Studie
Familienunternehmen zeigen sich stark

Mehr als die Hälfte aller an der Börse notierten Nicht-Finanzunternehmen sind Familienunternehmen, zeigt eine Studie. Auch nach einem Börsengang nehmen die Gründerfamilien oft weiter starken Einfluss, die Börsennotierung ist nicht zwangsläufig mit der Aufgabe der Unternehmensführung verknüpft.

DÜSSELDORF. Familienunternehmen spielen eine bedeutendere Rolle als oft angenommen. Mehr als die Hälfte aller an der Börse notierten Nicht-Finanzunternehmen sind Familienunternehmen. Dies ist das Ergebnis einer Studie der Stiftung Familienunternehmen, die vom Center for Enterpreneurial and Financial Studies an der TU München in Frankfurt vorgestellt wurde.

"In der breiten Öffentlichkeit werden börsennotierte Unternehmen vorwiegend als anonyme Publikumsgesellschaften im Sinne der Dax-Unternehmen wahrgenommen. Die Ergebnisse der Studie widerlegen diese vorherrschende Meinung", sagte Brun-Hagen Hennerkes vom Vorstand der Stiftung. In dem untersuchten Zeitraum 1998 bis 2008 schwankte der Anteil der börsennotierten Familienunternehmen zwischen 34 Prozent im Jahr 1998 und einem Maximum von 55 Prozent im Jahr 2001. Dabei gelten als Familienunternehmen, wenn die Gründerfamilie mindestens 25 Prozent der Stimmrechte hält oder mindestens ein Mitglied der Gründerfamilie als Vorstand oder Aufsichtsrat tätig ist.

"Eine Börsennotierung ist nicht zwangsläufig mit der Aufgabe der Unternehmensführung verknüpft", erläuterte Studienleiterin Ann-Kristin Achleitner von der TU München. In mehr als der Hälfte der Unternehmen arbeitet der Gründer noch als Vorstandsvorsitzender. Dagegen stellt bei 85 Prozent der Familienunternehmen ein Familienfremder den Aufsichtsratsvorsitzenden. Durchschnittlich hält die Familie noch 35 Prozent der Stimmrechte.

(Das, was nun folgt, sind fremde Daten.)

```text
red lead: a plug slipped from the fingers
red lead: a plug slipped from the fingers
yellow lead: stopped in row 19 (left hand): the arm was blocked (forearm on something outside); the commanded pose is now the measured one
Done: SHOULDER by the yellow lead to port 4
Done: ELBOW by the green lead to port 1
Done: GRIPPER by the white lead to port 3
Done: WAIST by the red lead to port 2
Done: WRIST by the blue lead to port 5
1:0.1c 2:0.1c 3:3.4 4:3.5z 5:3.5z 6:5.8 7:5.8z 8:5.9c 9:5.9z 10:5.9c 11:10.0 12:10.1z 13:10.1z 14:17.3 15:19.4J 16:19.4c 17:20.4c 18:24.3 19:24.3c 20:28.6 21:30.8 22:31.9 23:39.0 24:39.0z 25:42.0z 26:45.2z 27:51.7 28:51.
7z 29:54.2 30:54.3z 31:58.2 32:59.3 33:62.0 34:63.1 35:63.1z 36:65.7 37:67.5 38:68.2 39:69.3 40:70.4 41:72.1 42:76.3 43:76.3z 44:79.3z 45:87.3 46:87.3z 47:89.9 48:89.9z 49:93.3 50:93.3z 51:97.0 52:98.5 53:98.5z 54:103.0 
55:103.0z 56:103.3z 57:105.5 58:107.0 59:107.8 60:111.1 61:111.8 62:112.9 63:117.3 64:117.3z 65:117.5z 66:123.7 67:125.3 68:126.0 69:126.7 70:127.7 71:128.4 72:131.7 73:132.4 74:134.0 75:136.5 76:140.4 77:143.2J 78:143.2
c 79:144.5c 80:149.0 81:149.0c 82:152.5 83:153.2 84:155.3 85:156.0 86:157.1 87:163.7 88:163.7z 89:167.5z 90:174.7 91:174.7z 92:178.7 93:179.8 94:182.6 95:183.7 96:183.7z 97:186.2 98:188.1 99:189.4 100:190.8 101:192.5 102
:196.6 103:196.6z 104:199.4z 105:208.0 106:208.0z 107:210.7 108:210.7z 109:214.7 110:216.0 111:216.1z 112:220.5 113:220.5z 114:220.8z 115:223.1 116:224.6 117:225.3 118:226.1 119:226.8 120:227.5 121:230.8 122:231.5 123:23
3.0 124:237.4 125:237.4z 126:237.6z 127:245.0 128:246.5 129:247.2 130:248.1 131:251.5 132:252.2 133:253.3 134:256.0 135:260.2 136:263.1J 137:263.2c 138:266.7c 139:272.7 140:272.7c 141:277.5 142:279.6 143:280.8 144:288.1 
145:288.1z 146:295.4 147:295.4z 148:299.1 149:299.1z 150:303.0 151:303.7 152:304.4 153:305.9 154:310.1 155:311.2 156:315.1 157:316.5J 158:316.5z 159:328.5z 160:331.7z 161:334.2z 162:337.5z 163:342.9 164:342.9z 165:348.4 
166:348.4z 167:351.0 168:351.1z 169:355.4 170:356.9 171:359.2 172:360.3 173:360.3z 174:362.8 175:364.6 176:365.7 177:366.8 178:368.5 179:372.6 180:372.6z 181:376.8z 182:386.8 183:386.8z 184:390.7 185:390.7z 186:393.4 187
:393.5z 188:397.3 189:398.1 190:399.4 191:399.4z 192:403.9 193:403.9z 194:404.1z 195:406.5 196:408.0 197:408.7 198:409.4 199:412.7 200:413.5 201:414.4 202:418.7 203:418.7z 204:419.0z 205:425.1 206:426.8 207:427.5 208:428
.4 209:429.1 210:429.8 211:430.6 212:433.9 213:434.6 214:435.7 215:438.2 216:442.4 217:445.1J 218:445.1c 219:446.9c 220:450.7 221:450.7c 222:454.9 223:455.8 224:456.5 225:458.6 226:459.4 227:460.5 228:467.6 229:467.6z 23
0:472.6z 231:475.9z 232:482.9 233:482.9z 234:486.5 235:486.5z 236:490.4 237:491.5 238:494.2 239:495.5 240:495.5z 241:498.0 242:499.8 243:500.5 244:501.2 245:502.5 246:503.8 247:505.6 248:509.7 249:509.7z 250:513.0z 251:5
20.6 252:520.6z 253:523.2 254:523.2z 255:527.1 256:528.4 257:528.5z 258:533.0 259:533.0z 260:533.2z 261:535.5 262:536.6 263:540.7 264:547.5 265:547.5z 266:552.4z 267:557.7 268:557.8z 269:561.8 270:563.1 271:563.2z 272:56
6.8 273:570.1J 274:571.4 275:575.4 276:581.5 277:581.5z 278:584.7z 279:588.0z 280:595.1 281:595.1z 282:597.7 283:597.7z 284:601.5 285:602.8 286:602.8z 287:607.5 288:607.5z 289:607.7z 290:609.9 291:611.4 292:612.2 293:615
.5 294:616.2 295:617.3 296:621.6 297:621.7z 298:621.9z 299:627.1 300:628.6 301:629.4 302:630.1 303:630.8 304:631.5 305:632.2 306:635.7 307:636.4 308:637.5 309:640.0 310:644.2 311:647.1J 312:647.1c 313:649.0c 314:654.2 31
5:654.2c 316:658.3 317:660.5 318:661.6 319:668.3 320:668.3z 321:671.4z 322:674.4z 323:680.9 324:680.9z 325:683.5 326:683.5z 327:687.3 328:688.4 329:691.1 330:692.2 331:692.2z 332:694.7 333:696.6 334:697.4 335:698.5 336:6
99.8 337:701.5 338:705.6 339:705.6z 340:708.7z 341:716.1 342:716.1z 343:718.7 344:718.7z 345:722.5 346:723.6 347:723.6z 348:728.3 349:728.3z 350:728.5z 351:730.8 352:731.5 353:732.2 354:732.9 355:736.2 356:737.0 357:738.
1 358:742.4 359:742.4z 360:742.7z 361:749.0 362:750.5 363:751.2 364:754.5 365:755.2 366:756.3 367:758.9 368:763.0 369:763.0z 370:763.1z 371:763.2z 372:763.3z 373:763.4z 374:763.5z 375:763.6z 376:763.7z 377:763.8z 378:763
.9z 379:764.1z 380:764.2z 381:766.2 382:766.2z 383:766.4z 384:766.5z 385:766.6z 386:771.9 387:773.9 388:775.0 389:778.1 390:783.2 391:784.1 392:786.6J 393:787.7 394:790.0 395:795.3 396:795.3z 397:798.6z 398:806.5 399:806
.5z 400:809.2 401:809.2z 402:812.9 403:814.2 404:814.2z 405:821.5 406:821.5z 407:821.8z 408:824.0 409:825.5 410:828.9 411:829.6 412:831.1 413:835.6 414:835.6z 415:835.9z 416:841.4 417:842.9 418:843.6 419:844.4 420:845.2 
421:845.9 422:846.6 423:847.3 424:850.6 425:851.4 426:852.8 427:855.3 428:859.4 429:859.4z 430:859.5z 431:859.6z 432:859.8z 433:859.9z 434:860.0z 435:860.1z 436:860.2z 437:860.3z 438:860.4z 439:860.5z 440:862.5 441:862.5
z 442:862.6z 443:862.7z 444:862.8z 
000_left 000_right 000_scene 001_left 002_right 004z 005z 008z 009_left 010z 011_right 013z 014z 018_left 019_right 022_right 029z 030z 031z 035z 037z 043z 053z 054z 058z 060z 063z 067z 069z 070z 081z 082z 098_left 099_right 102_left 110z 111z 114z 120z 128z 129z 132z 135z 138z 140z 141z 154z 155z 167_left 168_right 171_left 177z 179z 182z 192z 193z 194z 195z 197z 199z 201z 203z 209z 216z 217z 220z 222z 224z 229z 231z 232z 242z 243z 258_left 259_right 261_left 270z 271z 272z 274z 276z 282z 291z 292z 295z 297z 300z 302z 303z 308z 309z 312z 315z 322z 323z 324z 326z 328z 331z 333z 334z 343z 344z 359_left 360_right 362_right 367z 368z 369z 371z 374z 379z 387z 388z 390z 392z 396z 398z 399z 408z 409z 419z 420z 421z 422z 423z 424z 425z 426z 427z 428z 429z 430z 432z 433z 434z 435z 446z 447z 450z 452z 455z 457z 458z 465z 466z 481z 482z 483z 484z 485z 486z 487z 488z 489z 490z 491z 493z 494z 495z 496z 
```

An der Börse haben sich die Familienunternehmen nach den Ergebnissen der Studie nicht schlechter geschlagen als die Nicht-Familienunternehmen. Die Aktienrendite habe im Durchschnitt zwischen 1998 und 2008 leicht über der anderer Unternehmen gelegen, heißt es in der Studie. Allerdings haben die Kurse stärker geschwankt, sowohl in den guten Zeiten als auch in schlechten Jahren. Dies hängt nach Aussage von Achleitner auch damit zusammen, dass börsennotierte Familienunternehmen im Allgemeinen kleiner und jünger sind als andere börsennotierte Unternehmen.

Deutlich unterscheiden sich nach der Studie die börsennotierten Familienunternehmen von den anderen in der Kapitalstruktur: Die Eigenkapitalquote liege mit durchschnittlich 50 Prozent wesentlich über den 36 Prozent der anderen. Bei der Unternehmensrendite gibt es nach den Ergebnissen der Studie kaum Unterschiede zwischen beiden Gruppen.